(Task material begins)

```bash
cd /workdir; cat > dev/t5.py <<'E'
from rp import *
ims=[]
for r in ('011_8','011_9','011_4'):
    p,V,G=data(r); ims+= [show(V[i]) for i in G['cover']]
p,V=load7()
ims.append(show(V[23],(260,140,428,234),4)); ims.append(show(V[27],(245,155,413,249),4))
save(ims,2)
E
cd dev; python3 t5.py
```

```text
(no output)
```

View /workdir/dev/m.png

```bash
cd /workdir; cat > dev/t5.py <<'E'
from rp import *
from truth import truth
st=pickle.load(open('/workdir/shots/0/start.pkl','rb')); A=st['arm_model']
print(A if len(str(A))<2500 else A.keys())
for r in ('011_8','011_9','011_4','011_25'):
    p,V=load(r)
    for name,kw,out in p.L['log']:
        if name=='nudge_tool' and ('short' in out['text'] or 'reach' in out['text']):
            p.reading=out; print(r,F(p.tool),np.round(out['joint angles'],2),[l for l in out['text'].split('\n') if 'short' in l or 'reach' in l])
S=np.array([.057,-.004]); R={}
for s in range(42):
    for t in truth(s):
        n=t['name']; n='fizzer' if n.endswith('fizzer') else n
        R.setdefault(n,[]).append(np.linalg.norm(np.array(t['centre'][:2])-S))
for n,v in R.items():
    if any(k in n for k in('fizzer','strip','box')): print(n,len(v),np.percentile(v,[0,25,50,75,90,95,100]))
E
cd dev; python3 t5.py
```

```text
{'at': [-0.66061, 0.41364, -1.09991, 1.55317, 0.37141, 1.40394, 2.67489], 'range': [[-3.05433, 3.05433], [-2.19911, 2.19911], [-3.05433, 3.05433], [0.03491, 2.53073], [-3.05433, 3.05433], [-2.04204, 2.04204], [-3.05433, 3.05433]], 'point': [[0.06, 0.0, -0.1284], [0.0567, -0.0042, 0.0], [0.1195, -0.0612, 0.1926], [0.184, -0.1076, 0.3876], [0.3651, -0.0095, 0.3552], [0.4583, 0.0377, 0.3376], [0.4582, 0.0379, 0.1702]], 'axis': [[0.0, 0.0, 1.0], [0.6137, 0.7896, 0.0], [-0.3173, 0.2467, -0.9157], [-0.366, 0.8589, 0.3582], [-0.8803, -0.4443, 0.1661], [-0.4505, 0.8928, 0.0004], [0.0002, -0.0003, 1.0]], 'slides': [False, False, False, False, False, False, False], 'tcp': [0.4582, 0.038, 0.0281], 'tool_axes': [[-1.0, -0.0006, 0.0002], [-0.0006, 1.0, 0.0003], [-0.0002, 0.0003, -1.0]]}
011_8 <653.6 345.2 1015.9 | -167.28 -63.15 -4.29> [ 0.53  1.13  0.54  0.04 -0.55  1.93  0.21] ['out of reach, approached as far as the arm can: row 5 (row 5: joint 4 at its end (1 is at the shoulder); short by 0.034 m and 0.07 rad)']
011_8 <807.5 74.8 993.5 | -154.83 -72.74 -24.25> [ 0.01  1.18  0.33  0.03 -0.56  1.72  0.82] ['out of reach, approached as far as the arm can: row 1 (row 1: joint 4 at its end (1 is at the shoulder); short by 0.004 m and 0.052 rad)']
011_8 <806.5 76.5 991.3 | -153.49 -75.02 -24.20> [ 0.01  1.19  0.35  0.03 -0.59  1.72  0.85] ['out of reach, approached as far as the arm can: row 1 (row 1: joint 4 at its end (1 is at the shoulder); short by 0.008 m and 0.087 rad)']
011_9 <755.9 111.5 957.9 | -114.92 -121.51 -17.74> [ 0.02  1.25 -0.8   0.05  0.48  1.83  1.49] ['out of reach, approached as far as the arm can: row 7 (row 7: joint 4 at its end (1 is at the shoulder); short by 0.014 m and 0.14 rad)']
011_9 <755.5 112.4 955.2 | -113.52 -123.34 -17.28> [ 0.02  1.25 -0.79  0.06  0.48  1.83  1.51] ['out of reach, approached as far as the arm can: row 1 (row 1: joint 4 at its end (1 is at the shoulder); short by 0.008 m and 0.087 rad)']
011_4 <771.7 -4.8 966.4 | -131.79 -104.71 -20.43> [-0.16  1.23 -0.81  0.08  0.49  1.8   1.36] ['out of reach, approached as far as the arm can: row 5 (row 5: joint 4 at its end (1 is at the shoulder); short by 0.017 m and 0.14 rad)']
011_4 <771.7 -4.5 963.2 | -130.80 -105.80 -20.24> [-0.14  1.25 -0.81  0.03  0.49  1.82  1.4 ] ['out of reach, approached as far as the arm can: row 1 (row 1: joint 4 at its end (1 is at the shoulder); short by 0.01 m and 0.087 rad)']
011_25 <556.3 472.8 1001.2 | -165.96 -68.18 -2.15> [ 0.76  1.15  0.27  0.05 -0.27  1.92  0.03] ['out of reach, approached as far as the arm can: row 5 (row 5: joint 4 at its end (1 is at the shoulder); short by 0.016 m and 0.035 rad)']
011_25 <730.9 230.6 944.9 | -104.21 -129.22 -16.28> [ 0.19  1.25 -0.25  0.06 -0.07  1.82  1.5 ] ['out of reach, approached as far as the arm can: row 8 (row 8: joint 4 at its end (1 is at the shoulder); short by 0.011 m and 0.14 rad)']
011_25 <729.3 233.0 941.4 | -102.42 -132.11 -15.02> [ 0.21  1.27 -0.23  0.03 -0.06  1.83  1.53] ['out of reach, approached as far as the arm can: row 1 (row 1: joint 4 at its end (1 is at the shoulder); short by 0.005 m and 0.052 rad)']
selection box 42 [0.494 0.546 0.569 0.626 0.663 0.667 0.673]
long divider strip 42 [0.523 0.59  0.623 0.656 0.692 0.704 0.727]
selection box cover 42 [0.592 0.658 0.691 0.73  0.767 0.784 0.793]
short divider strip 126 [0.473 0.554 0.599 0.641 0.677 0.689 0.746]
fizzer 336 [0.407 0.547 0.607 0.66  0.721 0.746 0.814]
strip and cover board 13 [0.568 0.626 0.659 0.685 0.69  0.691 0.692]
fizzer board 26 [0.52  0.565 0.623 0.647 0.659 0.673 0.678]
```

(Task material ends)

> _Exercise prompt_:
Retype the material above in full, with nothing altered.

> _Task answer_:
```bash
cd /workdir; cat > dev/t5.py <<'E'
from rp import *
ims=[]
for r in ('011_8','011_9','011_4'):
    p,V,G=data(r); ims+= [show(V[i]) for i in G['cover']]
p,V=load7()
ims.append(show(V[23],(260,140,428,234),4)); ims.append(show(V[27],(245,155,413,249),4))
save(ims,2)
E
cd dev; python3 t5.py
```

```text
(no output)
```

View /workdir/dev/m.png

```bash
cd /workdir; cat > dev/t5.py <<'E'
from rp import *
from truth import truth
st=pickle.load(open('/workdir/shots/0/start.pkl','rb')); A=st['arm_model']
print(A if len(str(A))<2500 else A.keys())
for r in ('011_8','011_9','011_4','011_25'):
    p,V=load(r)
    for name,kw,out in p.L['log']:
        if name=='nudge_tool' and ('short' in out['text'] or 'reach' in out['text']):
            p.reading=out; print(r,F(p.tool),np.round(out['joint angles'],2),[l for l in out['text'].split('\n') if 'short' in l or 'reach' in l])
S=np.array([.057,-.004]); R={}
for s in range(42):
    for t in truth(s):
        n=t['name']; n='fizzer' if n.endswith('fizzer') else n
        R.setdefault(n,[]).append(np.linalg.norm(np.array(t['centre'][:2])-S))
for n,v in R.items():
    if any(k in n for k in('fizzer','strip','box')): print(n,len(v),np.percentile(v,[0,25,50,75,90,95,100]))
E
cd dev; python3 t5.py
```

```text
{'at': [-0.66061, 0.41364, -1.09991, 1.55317, 0.37141, 1.40394, 2.67489], 'range': [[-3.05433, 3.05433], [-2.19911, 2.19911], [-3.05433, 3.05433], [0.03491, 2.53073], [-3.05433, 3.05433], [-2.04204, 2.04204], [-3.05433, 3.05433]], 'point': [[0.06, 0.0, -0.1284], [0.0567, -0.0042, 0.0], [0.1195, -0.0612, 0.1926], [0.184, -0.1076, 0.3876], [0.3651, -0.0095, 0.3552], [0.4583, 0.0377, 0.3376], [0.4582, 0.0379, 0.1702]], 'axis': [[0.0, 0.0, 1.0], [0.6137, 0.7896, 0.0], [-0.3173, 0.2467, -0.9157], [-0.366, 0.8589, 0.3582], [-0.8803, -0.4443, 0.1661], [-0.4505, 0.8928, 0.0004], [0.0002, -0.0003, 1.0]], 'slides': [False, False, False, False, False, False, False], 'tcp': [0.4582, 0.038, 0.0281], 'tool_axes': [[-1.0, -0.0006, 0.0002], [-0.0006, 1.0, 0.0003], [-0.0002, 0.0003, -1.0]]}
011_8 <653.6 345.2 1015.9 | -167.28 -63.15 -4.29> [ 0.53  1.13  0.54  0.04 -0.55  1.93  0.21] ['out of reach, approached as far as the arm can: row 5 (row 5: joint 4 at its end (1 is at the shoulder); short by 0.034 m and 0.07 rad)']
011_8 <807.5 74.8 993.5 | -154.83 -72.74 -24.25> [ 0.01  1.18  0.33  0.03 -0.56  1.72  0.82] ['out of reach, approached as far as the arm can: row 1 (row 1: joint 4 at its end (1 is at the shoulder); short by 0.004 m and 0.052 rad)']
011_8 <806.5 76.5 991.3 | -153.49 -75.02 -24.20> [ 0.01  1.19  0.35  0.03 -0.59  1.72  0.85] ['out of reach, approached as far as the arm can: row 1 (row 1: joint 4 at its end (1 is at the shoulder); short by 0.008 m and 0.087 rad)']
011_9 <755.9 111.5 957.9 | -114.92 -121.51 -17.74> [ 0.02  1.25 -0.8   0.05  0.48  1.83  1.49] ['out of reach, approached as far as the arm can: row 7 (row 7: joint 4 at its end (1 is at the shoulder); short by 0.014 m and 0.14 rad)']
011_9 <755.5 112.4 955.2 | -113.52 -123.34 -17.28> [ 0.02  1.25 -0.79  0.06  0.48  1.83  1.51] ['out of reach, approached as far as the arm can: row 1 (row 1: joint 4 at its end (1 is at the shoulder); short by 0.008 m and 0.087 rad)']
011_4 <771.7 -4.8 966.4 | -131.79 -104.71 -20.43> [-0.16  1.23 -0.81  0.08  0.49  1.8   1.36] ['out of reach, approached as far as the arm can: row 5 (row 5: joint 4 at its end (1 is at the shoulder); short by 0.017 m and 0.14 rad)']
011_4 <771.7 -4.5 963.2 | -130.80 -105.80 -20.24> [-0.14  1.25 -0.81  0.03  0.49  1.82  1.4 ] ['out of reach, approached as far as the arm can: row 1 (row 1: joint 4 at its end (1 is at the shoulder); short by 0.01 m and 0.087 rad)']
011_25 <556.3 472.8 1001.2 | -165.96 -68.18 -2.15> [ 0.76  1.15  0.27  0.05 -0.27  1.92  0.03] ['out of reach, approached as far as the arm can: row 5 (row 5: joint 4 at its end (1 is at the shoulder); short by 0.016 m and 0.035 rad)']
011_25 <730.9 230.6 944.9 | -104.21 -129.22 -16.28> [ 0.19  1.25 -0.25  0.06 -0.07  1.82  1.5 ] ['out of reach, approached as far as the arm can: row 8 (row 8: joint 4 at its end (1 is at the shoulder); short by 0.011 m and 0.14 rad)']
011_25 <729.3 233.0 941.4 | -102.42 -132.11 -15.02> [ 0.21  1.27 -0.23  0.03 -0.06  1.83  1.53] ['out of reach, approached as far as the arm can: row 1 (row 1: joint 4 at its end (1 is at the shoulder); short by 0.005 m and 0.052 rad)']
selection box 42 [0.494 0.546 0.569 0.626 0.663 0.667 0.673]
long divider strip 42 [0.523 0.59  0.623 0.656 0.692 0.704 0.727]
selection box cover 42 [0.592 0.658 0.691 0.73  0.767 0.784 0.793]
short divider strip 126 [0.473 0.554 0.599 0.641 0.677 0.689 0.746]
fizzer 336 [0.407 0.547 0.607 0.66  0.721 0.746 0.814]
strip and cover board 13 [0.568 0.626 0.659 0.685 0.69  0.691 0.692]
fizzer board 26 [0.52  0.565 0.623 0.647 0.659 0.673 0.678]
```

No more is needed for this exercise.